Только однажды он был удивлен. Это когда, подорвавшись на мине, он лежал в госпитале. Столько ему приносили подарков. Он, всегда предельно сдержанный, был слегка подозрителен к чужим чувствам. После он и для этого нашел свою полочку. Да, не слишком любят, но, видать, малость уважают, потому что никогда не перекладывал свою работу на чужие плечи. Наоборот, взваливал часть ее с непривыкших, слабых плечей на свои. Без работы в жизни что же? С тоски околеешь. Ну а потом «на службе ведь пострадал», как же не зайти…
Огорошил же его и вызвал полное недоумение только один подарок. Дубовец служил тогда на другом тральщике, и вот его минер Бильдюкевич, тоже «земляк», всегда расхристанный во всем, кроме работы, разгильдяй и недотепа — этот минер принес ему в госпиталь белую нейлоновую обезьяну.
У обезьяны был грустный и жалобный вид: рот до ушей, уши, похожие на пельмени, и тоскливые глаза.
Бильдюкевич, видимо, понял недоумение мичмана по-своему:
— Да это ничего, товарищ мичман. Если насчет того, что сомневаетесь подарить, так это глупость. Умная не обидится, а дурашная — шайтан с ней.
Дубовец так и понял, что это не для него, а для Жени. Вся гавань шепталась тогда, что он с ней «крутит роман». Однако Женя не поняла главного, что никого он больше не любил, а только ее.
— Однолюб, как осел, — сказал про него как-то мичман соседнего тральщика, красавчик Нестеренко, и он выслушал это без обиды.
«Ну и пусть, как осел… Все же лучше, чем он, петух кохинхинский». Он вложил в эти слова все презрение свое к нестеренковской породе мужчин.
…Вдруг Женя уехала на метеостанцию, на остров Рогвольд. Близко, а будто на край света… За два года две случайные встречи. Оба раза он сделал вид, что не заметил ее. Нечего тому богу кланяться, который на нас не глядит.
Он был сухарем. Но сухарем гордым и упрямым.
И потому обезьяна все время сиротливо висела у него в каюте…

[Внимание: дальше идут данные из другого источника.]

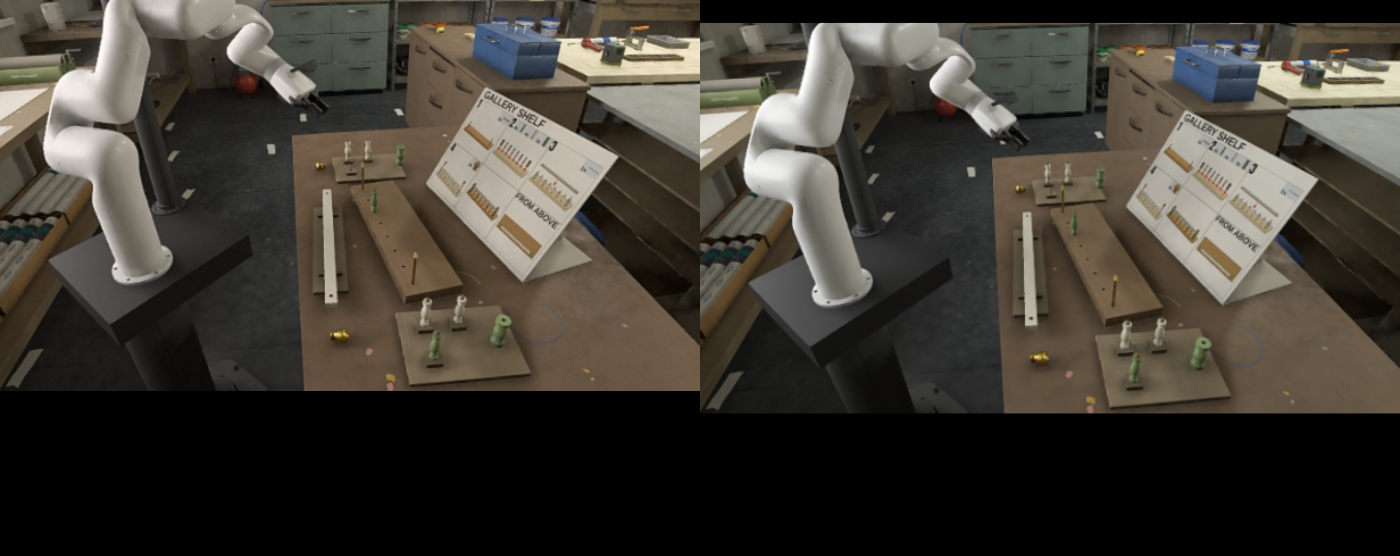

Тишина над бухтой уже не была такой глубокой. Доносилось эхо голосов. Лязгала, набегая в ларь, якорная цепь. Затем с уханьем вырвался из воды и сам якорь. На мгновение Дубовец услышал, как льется вода. Затем долетел грохот, удары о корпус: якорь закрепляли по-походному. Корабли готовились выходить в море.
Мичман достал папиросу, хлопнул себя по карманам, убедился, что нет спичек.
— Возьмите, товарищ мичман.
За тихим пением дизелей Дубовец не услышал шагов минера Кани.
— Спасибо.
Покуривая, они смотрели, как огоньки кораблей тянулись на выход из гавани.
— Вам, наверное, еще во время войны приходилось сто раз видеть такое?
— Во время войны при выходе — ни огонька, ни звука.
Какая-то настороженность всегда тревожила Дубовца, когда рядом был минер Анатолий Каня, «Земеля» из-под Слонима. Слишком уж непохожи они были.
Невысокий, но ладный. Сидит на нем все аккуратно, как влитое. В двухсотрублевом костюме иной так не выглядит, как этот в обычной бескозырке, телогрейке, ватных штанах и сапогах.
Ничего против Кани он не имел: служит, работяга, друга не заложит, на чужой спине в рай не полезет, а все же… Может, потому, что он с легкостью, играючи, завоевывал все, что ему, мичману, доставалось тяжелым трудом. Даже друзьями люди ему становились после первого слова, а то и после первой улыбки. Улыбка и правда хорошая. У плохих людей такой не бывает. И глаза отчаянно-веселые, темные, слегка прищуренные. И чуб кудрявый…
Отсюда, видимо, и настороженность. Ощущение, что, если бы довелось сидеть за одной партой, танцевать на одной площадке и все такое, этот взял бы верх. Уже не говоря про его рисование. У многих товарищей, да и у командиров — писанные им портреты. Очень живые, только что не разговаривают, и это мичману казалось мистикой.